Собачонка шустро вскочила в лифт. Мадам Фаундлер проследовала за ней и, строго посмотрев на меня, приложила палец к губам.

Дверь мне открыла смеющаяся Инга.

— Подумать только: такие же люди, как мы!

— Ты слышала?

— Убиралась в коридоре — что-то тут вроде как мел рассыпан, пачкает пол. И вдруг доносится с площадки: «Что вы тут делаете?» Это когда она тебя остановила… Забавная старушка! Настоящий допрос. А потом и сама разболталась.

Я все ждал, спросит ли Инга про ремонт? Нет, не спросила. Ингу ремонт не заинтересовал. А у меня он из головы не выходил. Что тут, в квартире, потребовалось ремонтировать так срочно? И почему Вальтер ничего не сказал мне про ремонт? Он что, тоже не знал? Судя по всему, нет.

Инга решительно отказалась от двухспальной кровати и постелила себе на раскладушке в гостиной. Дверь в спальню, где лег я, она оставила открытой. Время еще было, по нашим понятиям, не позднее. Спать не хотелось ни Инге, ни мне. Она болтала о всяких пустяках, потом стала расспрашивать о Вене первых послевоенных лет.

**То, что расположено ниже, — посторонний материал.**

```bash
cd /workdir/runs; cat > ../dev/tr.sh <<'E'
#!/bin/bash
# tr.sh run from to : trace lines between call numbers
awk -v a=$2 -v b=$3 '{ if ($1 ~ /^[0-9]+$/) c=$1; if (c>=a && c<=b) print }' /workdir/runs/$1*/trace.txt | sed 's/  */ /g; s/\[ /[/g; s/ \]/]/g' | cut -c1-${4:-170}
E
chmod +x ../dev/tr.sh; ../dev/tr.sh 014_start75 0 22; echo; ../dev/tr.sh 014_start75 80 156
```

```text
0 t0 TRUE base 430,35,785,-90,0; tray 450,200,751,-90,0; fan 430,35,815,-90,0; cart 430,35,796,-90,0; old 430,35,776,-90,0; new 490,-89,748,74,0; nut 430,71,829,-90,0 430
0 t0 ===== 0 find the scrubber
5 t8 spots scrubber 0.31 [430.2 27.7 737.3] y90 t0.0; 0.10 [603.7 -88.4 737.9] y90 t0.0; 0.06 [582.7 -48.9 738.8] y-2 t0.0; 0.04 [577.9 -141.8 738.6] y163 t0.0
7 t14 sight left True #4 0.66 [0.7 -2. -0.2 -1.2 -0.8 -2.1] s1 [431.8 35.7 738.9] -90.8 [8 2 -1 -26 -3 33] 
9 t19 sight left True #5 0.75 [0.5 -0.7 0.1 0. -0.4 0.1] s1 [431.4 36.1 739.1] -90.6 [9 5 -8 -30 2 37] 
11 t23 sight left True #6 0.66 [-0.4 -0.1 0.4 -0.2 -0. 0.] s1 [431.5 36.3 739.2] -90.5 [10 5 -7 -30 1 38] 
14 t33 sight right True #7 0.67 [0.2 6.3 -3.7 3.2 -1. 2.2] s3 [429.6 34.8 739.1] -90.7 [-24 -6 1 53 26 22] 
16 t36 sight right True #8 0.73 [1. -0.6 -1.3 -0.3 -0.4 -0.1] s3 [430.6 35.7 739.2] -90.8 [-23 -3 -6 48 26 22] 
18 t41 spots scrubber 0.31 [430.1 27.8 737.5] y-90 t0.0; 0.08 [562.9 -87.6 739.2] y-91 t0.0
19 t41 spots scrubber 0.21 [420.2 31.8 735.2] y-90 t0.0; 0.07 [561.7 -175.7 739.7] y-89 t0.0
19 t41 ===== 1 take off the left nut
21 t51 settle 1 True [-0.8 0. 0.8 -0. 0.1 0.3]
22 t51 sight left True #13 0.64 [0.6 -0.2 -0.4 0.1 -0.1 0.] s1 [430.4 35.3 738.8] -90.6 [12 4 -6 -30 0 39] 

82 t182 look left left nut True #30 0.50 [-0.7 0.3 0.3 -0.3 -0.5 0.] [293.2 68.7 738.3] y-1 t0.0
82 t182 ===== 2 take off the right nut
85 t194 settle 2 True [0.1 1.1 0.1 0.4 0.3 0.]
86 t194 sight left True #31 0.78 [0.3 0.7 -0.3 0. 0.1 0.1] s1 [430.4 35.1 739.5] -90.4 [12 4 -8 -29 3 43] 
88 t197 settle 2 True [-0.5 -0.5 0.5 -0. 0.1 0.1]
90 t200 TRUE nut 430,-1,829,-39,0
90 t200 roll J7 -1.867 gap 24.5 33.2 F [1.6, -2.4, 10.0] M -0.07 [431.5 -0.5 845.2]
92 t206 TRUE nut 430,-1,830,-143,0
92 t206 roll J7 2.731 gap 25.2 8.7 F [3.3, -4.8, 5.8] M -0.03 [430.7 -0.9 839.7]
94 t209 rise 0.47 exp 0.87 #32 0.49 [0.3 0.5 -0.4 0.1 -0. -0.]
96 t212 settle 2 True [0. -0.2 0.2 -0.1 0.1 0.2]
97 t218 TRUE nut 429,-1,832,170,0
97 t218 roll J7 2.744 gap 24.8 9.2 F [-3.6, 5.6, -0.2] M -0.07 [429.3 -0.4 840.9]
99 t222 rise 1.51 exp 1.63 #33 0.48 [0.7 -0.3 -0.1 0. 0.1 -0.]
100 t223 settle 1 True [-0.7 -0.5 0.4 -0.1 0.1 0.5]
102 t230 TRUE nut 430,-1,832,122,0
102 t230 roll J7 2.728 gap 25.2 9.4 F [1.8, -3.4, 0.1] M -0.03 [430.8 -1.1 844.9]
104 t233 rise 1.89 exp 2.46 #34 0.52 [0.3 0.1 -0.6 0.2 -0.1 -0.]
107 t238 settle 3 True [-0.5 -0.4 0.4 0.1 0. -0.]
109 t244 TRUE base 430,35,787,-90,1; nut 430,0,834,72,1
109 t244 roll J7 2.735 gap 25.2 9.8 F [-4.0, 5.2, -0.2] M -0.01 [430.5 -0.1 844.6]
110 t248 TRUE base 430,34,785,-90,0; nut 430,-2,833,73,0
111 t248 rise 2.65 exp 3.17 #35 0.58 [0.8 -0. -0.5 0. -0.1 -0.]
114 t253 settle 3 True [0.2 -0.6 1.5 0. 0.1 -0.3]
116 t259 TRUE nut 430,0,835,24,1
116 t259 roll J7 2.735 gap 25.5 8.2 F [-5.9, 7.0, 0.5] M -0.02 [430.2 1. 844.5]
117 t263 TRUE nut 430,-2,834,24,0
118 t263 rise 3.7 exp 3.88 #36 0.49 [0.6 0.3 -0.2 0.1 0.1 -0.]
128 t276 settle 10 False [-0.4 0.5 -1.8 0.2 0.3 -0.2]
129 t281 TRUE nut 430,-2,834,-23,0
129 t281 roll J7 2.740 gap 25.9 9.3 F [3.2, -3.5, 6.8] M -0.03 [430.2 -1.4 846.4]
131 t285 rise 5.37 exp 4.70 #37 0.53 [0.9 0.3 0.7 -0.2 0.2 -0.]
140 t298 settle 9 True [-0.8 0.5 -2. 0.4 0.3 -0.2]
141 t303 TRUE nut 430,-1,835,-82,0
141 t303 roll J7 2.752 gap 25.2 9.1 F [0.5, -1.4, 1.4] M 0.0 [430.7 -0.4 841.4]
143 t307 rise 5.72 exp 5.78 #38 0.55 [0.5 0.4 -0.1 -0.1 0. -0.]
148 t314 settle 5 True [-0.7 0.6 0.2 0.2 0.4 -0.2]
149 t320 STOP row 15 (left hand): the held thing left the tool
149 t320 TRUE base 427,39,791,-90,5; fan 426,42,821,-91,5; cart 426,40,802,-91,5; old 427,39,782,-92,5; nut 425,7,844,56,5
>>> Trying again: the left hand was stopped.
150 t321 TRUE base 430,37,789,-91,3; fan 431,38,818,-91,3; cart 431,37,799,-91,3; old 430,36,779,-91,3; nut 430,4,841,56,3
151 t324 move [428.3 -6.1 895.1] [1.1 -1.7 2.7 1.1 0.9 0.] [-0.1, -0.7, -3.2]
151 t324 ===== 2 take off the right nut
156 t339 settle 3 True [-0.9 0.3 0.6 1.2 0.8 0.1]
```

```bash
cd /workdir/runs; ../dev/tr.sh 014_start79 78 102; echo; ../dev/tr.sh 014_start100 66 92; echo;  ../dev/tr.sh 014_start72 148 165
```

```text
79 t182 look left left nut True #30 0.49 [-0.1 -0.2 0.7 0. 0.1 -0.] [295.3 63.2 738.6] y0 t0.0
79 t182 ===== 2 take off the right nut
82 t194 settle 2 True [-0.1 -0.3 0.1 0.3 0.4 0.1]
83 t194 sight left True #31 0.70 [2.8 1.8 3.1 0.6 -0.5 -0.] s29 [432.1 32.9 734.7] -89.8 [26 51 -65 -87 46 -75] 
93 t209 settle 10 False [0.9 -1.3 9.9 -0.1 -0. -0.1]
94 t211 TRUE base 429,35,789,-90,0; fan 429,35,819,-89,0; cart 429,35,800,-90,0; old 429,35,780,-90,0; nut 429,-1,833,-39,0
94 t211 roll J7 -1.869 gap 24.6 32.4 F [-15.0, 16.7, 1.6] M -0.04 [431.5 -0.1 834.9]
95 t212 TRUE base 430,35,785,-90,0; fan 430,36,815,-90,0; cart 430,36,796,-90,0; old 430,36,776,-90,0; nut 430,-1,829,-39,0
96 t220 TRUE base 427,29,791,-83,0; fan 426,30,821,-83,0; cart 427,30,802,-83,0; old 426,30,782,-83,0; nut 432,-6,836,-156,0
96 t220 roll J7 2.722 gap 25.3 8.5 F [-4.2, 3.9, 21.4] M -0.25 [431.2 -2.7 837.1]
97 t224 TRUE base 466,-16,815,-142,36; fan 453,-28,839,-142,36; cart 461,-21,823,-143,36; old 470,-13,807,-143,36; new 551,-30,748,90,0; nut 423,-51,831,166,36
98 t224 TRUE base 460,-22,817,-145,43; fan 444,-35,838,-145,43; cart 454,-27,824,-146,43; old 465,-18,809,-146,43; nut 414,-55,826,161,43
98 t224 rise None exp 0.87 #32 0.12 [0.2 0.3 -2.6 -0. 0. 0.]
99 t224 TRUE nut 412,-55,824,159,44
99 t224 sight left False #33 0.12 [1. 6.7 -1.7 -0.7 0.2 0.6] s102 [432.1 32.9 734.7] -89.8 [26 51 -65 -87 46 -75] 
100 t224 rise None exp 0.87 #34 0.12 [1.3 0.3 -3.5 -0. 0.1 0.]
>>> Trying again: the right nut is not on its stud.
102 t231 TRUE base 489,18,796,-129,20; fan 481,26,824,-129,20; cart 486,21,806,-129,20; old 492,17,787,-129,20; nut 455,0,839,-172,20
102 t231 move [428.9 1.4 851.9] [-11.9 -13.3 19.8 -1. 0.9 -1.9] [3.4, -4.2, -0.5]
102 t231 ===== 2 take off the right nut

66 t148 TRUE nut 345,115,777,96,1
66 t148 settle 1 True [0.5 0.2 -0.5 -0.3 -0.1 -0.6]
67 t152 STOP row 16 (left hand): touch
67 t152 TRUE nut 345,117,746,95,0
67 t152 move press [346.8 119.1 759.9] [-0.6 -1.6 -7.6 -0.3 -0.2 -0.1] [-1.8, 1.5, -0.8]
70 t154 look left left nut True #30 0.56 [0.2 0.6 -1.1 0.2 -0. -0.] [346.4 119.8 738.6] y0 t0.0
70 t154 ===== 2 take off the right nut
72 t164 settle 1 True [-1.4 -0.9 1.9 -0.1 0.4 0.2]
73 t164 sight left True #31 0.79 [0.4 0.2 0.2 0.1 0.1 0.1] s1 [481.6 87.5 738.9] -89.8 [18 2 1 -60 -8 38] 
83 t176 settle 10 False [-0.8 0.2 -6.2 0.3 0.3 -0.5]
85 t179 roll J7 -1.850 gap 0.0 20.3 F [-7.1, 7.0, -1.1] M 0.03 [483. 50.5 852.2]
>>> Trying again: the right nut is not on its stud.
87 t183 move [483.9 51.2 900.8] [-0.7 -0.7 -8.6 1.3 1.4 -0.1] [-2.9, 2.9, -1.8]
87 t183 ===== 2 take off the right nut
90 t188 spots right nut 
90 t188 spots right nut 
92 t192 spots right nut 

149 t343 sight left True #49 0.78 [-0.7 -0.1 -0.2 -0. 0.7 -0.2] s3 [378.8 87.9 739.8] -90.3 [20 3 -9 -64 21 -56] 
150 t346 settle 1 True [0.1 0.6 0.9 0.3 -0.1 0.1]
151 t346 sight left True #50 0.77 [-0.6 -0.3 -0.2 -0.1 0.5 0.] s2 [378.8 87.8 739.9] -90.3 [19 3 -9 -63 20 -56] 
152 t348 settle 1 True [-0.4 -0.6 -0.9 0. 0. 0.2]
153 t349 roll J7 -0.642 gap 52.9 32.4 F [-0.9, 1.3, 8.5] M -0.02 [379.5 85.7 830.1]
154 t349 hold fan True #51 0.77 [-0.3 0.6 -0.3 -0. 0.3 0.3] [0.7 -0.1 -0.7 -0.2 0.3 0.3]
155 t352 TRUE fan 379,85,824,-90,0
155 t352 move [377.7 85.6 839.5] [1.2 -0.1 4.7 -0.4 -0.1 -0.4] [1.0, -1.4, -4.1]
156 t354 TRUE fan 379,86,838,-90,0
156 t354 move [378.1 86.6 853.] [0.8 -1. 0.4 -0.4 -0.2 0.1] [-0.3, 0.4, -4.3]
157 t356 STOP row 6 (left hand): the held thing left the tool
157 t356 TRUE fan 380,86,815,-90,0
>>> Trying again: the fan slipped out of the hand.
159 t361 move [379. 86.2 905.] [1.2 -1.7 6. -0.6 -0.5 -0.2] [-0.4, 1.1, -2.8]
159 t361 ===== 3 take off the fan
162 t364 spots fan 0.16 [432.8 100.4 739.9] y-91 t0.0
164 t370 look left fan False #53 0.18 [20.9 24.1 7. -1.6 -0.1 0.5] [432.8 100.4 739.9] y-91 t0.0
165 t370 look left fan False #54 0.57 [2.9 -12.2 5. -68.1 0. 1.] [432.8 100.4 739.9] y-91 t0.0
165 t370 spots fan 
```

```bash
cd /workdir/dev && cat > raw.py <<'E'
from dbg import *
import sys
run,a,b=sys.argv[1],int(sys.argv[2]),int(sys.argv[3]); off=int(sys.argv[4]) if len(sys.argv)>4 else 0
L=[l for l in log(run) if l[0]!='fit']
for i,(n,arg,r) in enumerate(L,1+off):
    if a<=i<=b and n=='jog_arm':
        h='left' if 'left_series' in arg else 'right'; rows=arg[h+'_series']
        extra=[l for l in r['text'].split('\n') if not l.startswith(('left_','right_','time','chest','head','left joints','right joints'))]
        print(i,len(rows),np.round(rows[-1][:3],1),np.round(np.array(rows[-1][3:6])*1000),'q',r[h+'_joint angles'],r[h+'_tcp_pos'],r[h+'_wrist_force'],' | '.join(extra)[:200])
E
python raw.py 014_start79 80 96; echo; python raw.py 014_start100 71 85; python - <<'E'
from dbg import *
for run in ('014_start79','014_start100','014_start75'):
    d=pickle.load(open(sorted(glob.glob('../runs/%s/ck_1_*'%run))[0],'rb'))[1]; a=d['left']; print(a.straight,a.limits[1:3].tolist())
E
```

— Где вы тогда жили с мамой?

— На Зингерштрассе. Это довольно близко отсюда. За собором святого Стефана. Там напротив кабачок со смешным названием: «Три топора». Говорят, его завсегдатаем был Франц Шуберт. Интересно, уцелел ли?

— Сходим?

— Непременно! Вот только разделаюсь завтра с обязательной программой, и пойдем тогда бродить по всем нашим с мамой местам.

Инга замолкла. Я уже подумал — задремала. Мне это было на руку. Требовалось кое-что предпринять, и я не хотел, чтобы она видела.

Подождал немного для верности. И вдруг она спросила:

— Отец, а какая у тебя была цель в жизни?

Голос бодрый, свежий, и я понял, что она не дремала, а о чем-то думала.

— Почему «была»? Я еще жив.

Инга рассмеялась.

— Я имею в виду твою юность. Когда ты работал в подполье в Латвии.

— Мировая революция.

Снова раздался ее тихий смех. Точно так же смеялась Вера. Удивительно, каким неожиданным образом повторяются родители в детях.

— Я серьезно, отец.

— Я тоже.

— Смотри-ка! На меньшее ты не был согласен?

— Нет, я был жутким максималистом.

— А теперь?

— И теперь.

— Например?

— Например, мне жутко хочется спать.

Она помолчала.

— Ты полагаешь, со мной нельзя говорить серьезно?

— Почему же? Когда я тебя просил не беспокоить по пустякам Редлихов, я говорил совершенно серьезно.

Кажется, этого хватит. Инга обиделась и больше заговаривать не будет. Но к утру все пройдет: Инга отходчива. Это качество она тоже унаследовала от Веры.

Во втором часу ночи я встал, взял на столике рядом с кроватью подготовленные заранее спички, сигару. Хоть я и давно уже бросил курить, но всегда, когда уезжал из дому, брал с собой две-три сигары. Мне нравился их запах, он как-то примирял меня с чужими комнатами, где приходилось жить, действовал по-домашнему успокаивающе.

Инга сказала: в коридоре следы мела. Скорее всего, это не мел, а штукатурка. И если мое предположение верно…

Я вышел в коридор, сунул в рот сигару. Чиркнул спичку о коробок.

В верхнем углу против входа, между стеной и потолком, среди лепных украшений, сверкнул ответный огонек. Сверкнул и погас вслед за спичкой. Но мне уже этого было достаточно.

Не спеша я раскурил сигару, пустил несколько клубов дыма. Заглянул на кухню, в ванную, повсюду зажигая спички. Подносил их к кончику дымящейся сигары, одновременно внимательно наблюдая за потолком и стенами. Нет, как будто нигде больше не отсвечивало.

Вернулся в спальню, лег. Вентилятор старался вовсю, разгоняя духоту. Но разогнать тревожные мысли он не мог. Что ж, все ясно. Огонек моей спички отразился в миниатюрном объективе телевизионной камеры, установленной перед нашим вселением в коридоре квартиры.

Мы с Ингой находились под наблюдением. Кому-то потребовалось поместить нас под колпак.